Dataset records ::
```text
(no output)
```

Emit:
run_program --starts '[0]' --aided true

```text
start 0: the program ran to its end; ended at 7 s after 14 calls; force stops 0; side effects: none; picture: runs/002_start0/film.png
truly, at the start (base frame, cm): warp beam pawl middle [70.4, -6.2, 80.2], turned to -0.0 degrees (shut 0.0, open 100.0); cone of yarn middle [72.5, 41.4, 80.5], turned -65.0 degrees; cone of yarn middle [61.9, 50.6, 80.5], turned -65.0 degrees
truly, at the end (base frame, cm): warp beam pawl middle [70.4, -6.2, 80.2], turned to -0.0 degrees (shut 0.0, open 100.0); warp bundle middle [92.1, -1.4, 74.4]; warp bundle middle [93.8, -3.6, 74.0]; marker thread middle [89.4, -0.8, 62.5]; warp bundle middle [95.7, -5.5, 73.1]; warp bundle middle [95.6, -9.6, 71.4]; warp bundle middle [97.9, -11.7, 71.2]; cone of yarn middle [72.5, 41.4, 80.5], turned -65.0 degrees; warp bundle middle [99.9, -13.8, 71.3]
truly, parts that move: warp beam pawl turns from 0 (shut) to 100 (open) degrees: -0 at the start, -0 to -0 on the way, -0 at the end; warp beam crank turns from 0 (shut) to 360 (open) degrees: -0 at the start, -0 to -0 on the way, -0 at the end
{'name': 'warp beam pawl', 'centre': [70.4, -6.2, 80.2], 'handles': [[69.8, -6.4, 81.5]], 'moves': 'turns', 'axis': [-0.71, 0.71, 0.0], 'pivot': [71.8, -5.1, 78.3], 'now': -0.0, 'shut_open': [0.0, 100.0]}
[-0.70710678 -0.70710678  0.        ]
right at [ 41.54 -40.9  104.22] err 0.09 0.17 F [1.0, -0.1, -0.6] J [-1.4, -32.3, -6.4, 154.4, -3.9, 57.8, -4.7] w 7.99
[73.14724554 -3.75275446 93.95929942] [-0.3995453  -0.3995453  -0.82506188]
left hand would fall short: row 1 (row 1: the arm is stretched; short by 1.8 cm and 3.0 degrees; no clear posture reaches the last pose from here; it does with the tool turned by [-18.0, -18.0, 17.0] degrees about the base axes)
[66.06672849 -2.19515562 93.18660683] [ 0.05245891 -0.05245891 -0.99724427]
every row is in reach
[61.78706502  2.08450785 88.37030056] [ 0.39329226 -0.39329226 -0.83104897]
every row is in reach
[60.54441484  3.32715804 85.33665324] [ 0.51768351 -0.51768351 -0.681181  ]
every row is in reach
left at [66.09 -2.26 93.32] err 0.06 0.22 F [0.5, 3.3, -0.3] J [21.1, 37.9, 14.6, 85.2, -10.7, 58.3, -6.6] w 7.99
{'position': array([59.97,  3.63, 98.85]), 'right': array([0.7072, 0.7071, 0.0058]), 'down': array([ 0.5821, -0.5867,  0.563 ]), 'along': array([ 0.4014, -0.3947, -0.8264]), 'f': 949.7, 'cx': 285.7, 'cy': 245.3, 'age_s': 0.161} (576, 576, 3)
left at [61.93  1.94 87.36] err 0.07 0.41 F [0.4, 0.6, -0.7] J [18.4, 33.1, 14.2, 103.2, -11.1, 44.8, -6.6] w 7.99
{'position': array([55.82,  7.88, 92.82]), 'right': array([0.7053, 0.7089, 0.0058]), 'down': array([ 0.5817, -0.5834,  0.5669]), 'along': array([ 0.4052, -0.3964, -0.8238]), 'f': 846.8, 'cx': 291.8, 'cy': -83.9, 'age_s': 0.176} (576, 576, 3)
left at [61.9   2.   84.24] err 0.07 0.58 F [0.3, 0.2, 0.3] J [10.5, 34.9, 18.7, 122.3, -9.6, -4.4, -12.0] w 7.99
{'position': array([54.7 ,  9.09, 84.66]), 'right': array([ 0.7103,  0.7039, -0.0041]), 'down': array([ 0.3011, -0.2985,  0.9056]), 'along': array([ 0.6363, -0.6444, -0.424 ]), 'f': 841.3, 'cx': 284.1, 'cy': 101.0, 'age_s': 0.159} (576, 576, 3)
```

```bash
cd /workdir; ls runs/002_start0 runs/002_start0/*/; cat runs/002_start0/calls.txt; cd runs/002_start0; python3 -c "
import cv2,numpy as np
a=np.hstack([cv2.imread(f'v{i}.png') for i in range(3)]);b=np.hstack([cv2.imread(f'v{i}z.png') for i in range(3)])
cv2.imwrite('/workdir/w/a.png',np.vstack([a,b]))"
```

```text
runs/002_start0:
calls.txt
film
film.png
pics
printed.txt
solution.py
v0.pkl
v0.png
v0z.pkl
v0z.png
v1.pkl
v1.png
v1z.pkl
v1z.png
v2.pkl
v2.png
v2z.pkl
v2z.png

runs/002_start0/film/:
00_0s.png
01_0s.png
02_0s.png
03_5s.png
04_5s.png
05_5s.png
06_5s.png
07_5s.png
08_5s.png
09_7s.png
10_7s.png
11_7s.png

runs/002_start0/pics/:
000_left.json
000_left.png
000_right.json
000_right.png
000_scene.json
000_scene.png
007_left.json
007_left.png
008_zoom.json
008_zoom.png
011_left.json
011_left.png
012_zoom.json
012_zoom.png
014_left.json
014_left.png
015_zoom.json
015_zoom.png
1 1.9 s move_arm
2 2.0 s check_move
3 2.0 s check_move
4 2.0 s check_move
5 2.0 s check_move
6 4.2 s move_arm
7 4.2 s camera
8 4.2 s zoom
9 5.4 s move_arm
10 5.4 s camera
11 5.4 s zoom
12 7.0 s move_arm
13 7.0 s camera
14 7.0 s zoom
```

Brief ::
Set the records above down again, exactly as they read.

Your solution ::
```text
(no output)
```

Emit:
run_program --starts '[0]' --aided true

```text
start 0: the program ran to its end; ended at 7 s after 14 calls; force stops 0; side effects: none; picture: runs/002_start0/film.png
truly, at the start (base frame, cm): warp beam pawl middle [70.4, -6.2, 80.2], turned to -0.0 degrees (shut 0.0, open 100.0); cone of yarn middle [72.5, 41.4, 80.5], turned -65.0 degrees; cone of yarn middle [61.9, 50.6, 80.5], turned -65.0 degrees
truly, at the end (base frame, cm): warp beam pawl middle [70.4, -6.2, 80.2], turned to -0.0 degrees (shut 0.0, open 100.0); warp bundle middle [92.1, -1.4, 74.4]; warp bundle middle [93.8, -3.6, 74.0]; marker thread middle [89.4, -0.8, 62.5]; warp bundle middle [95.7, -5.5, 73.1]; warp bundle middle [95.6, -9.6, 71.4]; warp bundle middle [97.9, -11.7, 71.2]; cone of yarn middle [72.5, 41.4, 80.5], turned -65.0 degrees; warp bundle middle [99.9, -13.8, 71.3]
truly, parts that move: warp beam pawl turns from 0 (shut) to 100 (open) degrees: -0 at the start, -0 to -0 on the way, -0 at the end; warp beam crank turns from 0 (shut) to 360 (open) degrees: -0 at the start, -0 to -0 on the way, -0 at the end
{'name': 'warp beam pawl', 'centre': [70.4, -6.2, 80.2], 'handles': [[69.8, -6.4, 81.5]], 'moves': 'turns', 'axis': [-0.71, 0.71, 0.0], 'pivot': [71.8, -5.1, 78.3], 'now': -0.0, 'shut_open': [0.0, 100.0]}
[-0.70710678 -0.70710678  0.        ]
right at [ 41.54 -40.9  104.22] err 0.09 0.17 F [1.0, -0.1, -0.6] J [-1.4, -32.3, -6.4, 154.4, -3.9, 57.8, -4.7] w 7.99
[73.14724554 -3.75275446 93.95929942] [-0.3995453  -0.3995453  -0.82506188]
left hand would fall short: row 1 (row 1: the arm is stretched; short by 1.8 cm and 3.0 degrees; no clear posture reaches the last pose from here; it does with the tool turned by [-18.0, -18.0, 17.0] degrees about the base axes)
[66.06672849 -2.19515562 93.18660683] [ 0.05245891 -0.05245891 -0.99724427]
every row is in reach
[61.78706502  2.08450785 88.37030056] [ 0.39329226 -0.39329226 -0.83104897]
every row is in reach
[60.54441484  3.32715804 85.33665324] [ 0.51768351 -0.51768351 -0.681181  ]
every row is in reach
left at [66.09 -2.26 93.32] err 0.06 0.22 F [0.5, 3.3, -0.3] J [21.1, 37.9, 14.6, 85.2, -10.7, 58.3, -6.6] w 7.99
{'position': array([59.97,  3.63, 98.85]), 'right': array([0.7072, 0.7071, 0.0058]), 'down': array([ 0.5821, -0.5867,  0.563 ]), 'along': array([ 0.4014, -0.3947, -0.8264]), 'f': 949.7, 'cx': 285.7, 'cy': 245.3, 'age_s': 0.161} (576, 576, 3)
left at [61.93  1.94 87.36] err 0.07 0.41 F [0.4, 0.6, -0.7] J [18.4, 33.1, 14.2, 103.2, -11.1, 44.8, -6.6] w 7.99
{'position': array([55.82,  7.88, 92.82]), 'right': array([0.7053, 0.7089, 0.0058]), 'down': array([ 0.5817, -0.5834,  0.5669]), 'along': array([ 0.4052, -0.3964, -0.8238]), 'f': 846.8, 'cx': 291.8, 'cy': -83.9, 'age_s': 0.176} (576, 576, 3)
left at [61.9   2.   84.24] err 0.07 0.58 F [0.3, 0.2, 0.3] J [10.5, 34.9, 18.7, 122.3, -9.6, -4.4, -12.0] w 7.99
{'position': array([54.7 ,  9.09, 84.66]), 'right': array([ 0.7103,  0.7039, -0.0041]), 'down': array([ 0.3011, -0.2985,  0.9056]), 'along': array([ 0.6363, -0.6444, -0.424 ]), 'f': 841.3, 'cx': 284.1, 'cy': 101.0, 'age_s': 0.159} (576, 576, 3)
```

```bash
cd /workdir; ls runs/002_start0 runs/002_start0/*/; cat runs/002_start0/calls.txt; cd runs/002_start0; python3 -c "
import cv2,numpy as np
a=np.hstack([cv2.imread(f'v{i}.png') for i in range(3)]);b=np.hstack([cv2.imread(f'v{i}z.png') for i in range(3)])
cv2.imwrite('/workdir/w/a.png',np.vstack([a,b]))"
```

```text
runs/002_start0:
calls.txt
film
film.png
pics
printed.txt
solution.py
v0.pkl
v0.png
v0z.pkl
v0z.png
v1.pkl
v1.png
v1z.pkl
v1z.png
v2.pkl
v2.png
v2z.pkl
v2z.png

runs/002_start0/film/:
00_0s.png
01_0s.png
02_0s.png
03_5s.png
04_5s.png
05_5s.png
06_5s.png
07_5s.png
08_5s.png
09_7s.png
10_7s.png
11_7s.png

runs/002_start0/pics/:
000_left.json
000_left.png
000_right.json
000_right.png
000_scene.json
000_scene.png
007_left.json
007_left.png
008_zoom.json
008_zoom.png
011_left.json
011_left.png
012_zoom.json
012_zoom.png
014_left.json
014_left.png
015_zoom.json
015_zoom.png
1 1.9 s move_arm
2 2.0 s check_move
3 2.0 s check_move
4 2.0 s check_move
5 2.0 s check_move
6 4.2 s move_arm
7 4.2 s camera
8 4.2 s zoom
9 5.4 s move_arm
10 5.4 s camera
11 5.4 s zoom
12 7.0 s move_arm
13 7.0 s camera
14 7.0 s zoom
```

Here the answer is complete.